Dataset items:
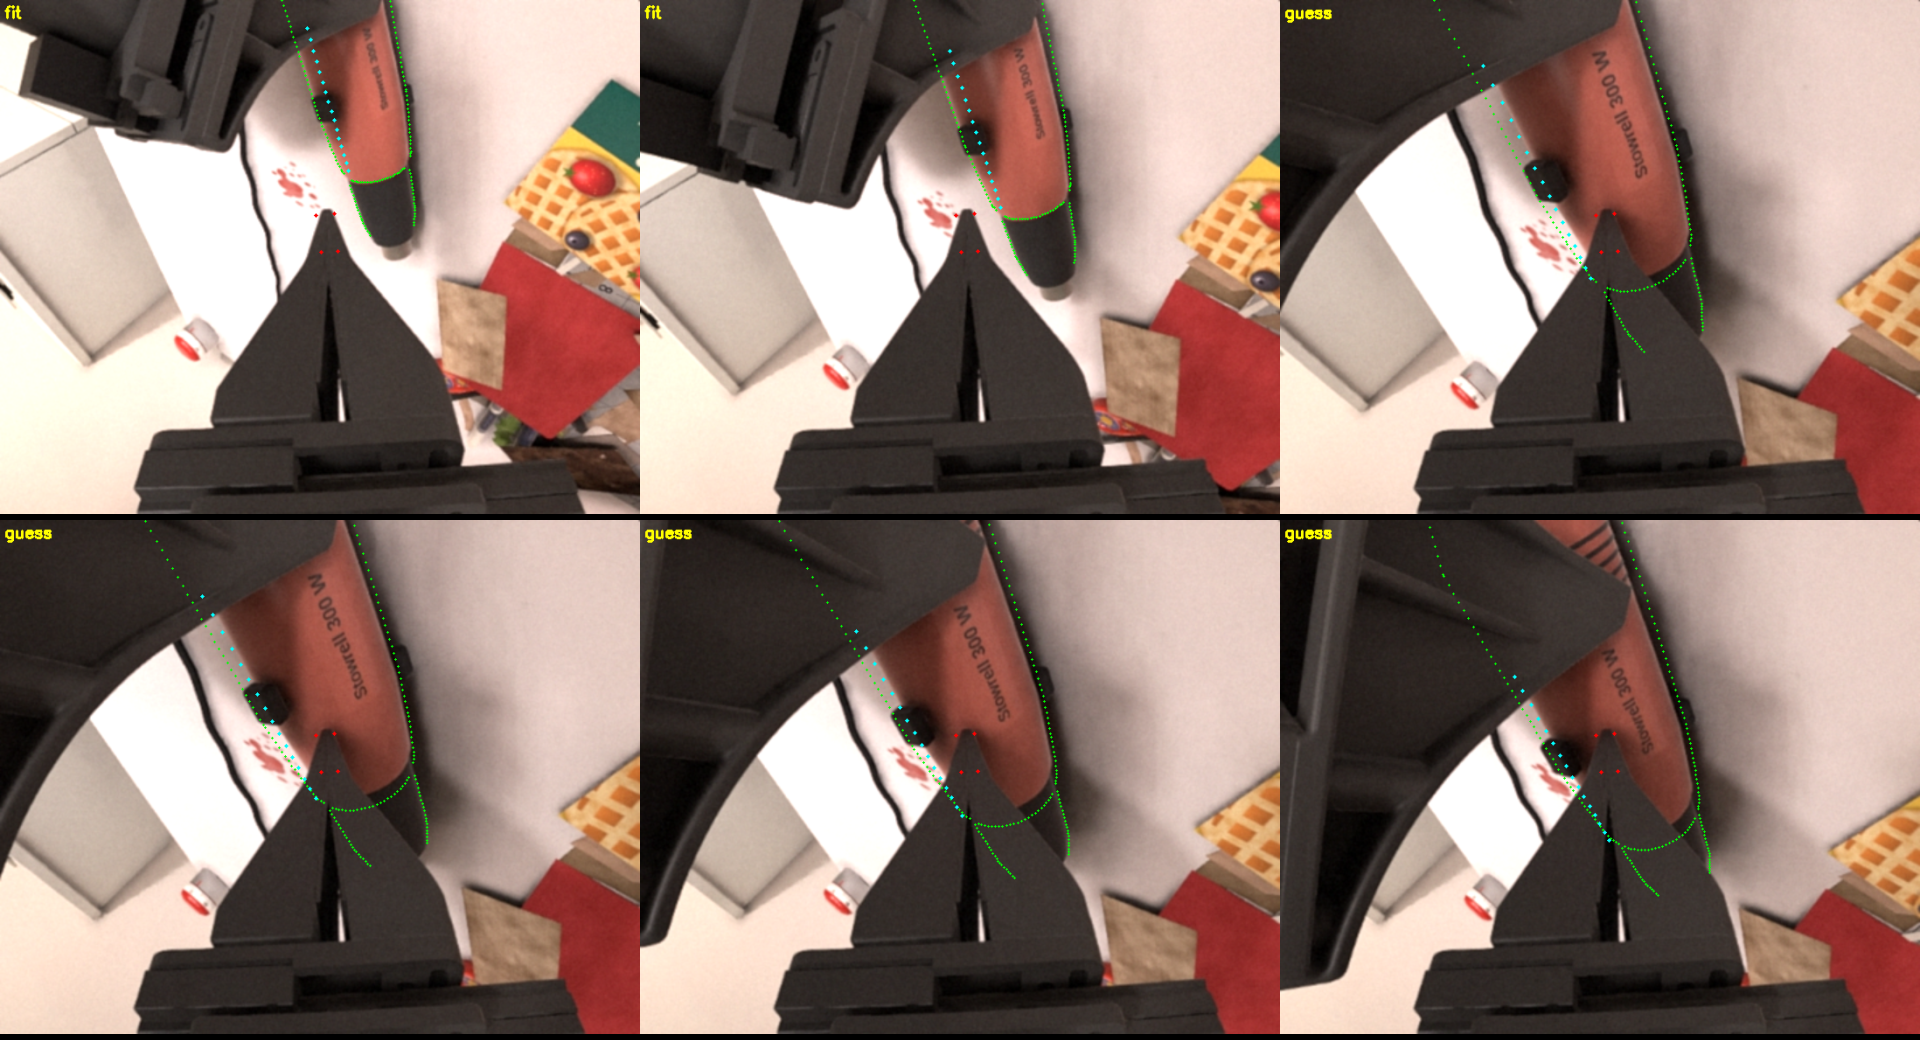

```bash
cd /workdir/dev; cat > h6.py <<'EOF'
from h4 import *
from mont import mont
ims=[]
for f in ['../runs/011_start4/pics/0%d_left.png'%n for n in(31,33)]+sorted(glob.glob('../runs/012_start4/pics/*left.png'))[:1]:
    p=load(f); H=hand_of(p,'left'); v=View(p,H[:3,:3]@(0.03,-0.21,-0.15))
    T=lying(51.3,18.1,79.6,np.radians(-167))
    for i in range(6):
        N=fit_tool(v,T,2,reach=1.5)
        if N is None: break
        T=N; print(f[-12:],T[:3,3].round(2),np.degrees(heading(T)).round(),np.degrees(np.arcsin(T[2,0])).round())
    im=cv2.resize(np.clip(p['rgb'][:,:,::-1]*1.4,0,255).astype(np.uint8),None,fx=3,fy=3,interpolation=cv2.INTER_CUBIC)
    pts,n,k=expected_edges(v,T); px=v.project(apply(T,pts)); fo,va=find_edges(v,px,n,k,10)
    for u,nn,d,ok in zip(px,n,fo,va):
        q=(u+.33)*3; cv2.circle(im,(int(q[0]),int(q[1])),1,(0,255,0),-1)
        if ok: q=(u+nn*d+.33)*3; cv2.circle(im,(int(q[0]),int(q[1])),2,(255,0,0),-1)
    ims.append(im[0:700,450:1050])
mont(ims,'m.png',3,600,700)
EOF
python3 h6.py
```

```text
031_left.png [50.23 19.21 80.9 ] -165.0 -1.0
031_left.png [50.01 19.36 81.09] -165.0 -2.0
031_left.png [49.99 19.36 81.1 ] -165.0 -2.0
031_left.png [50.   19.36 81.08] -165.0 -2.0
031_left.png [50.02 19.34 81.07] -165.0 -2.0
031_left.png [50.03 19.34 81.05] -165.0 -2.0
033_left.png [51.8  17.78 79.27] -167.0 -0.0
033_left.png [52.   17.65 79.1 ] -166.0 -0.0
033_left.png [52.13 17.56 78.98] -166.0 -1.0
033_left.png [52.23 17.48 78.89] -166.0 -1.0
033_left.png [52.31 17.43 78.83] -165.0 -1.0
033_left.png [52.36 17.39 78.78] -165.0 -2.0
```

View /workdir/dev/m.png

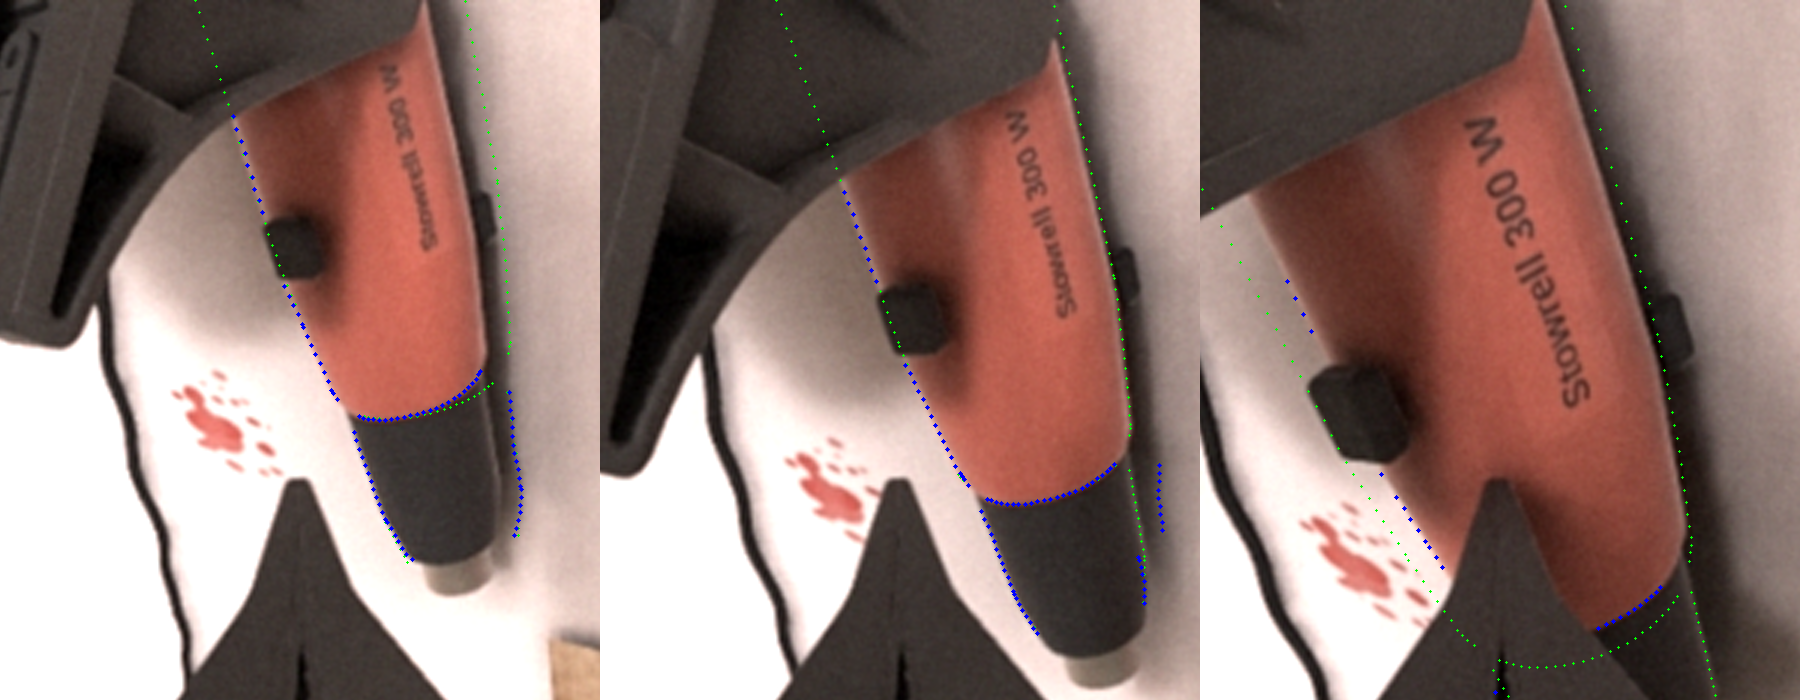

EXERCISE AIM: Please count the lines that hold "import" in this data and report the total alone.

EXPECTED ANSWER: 2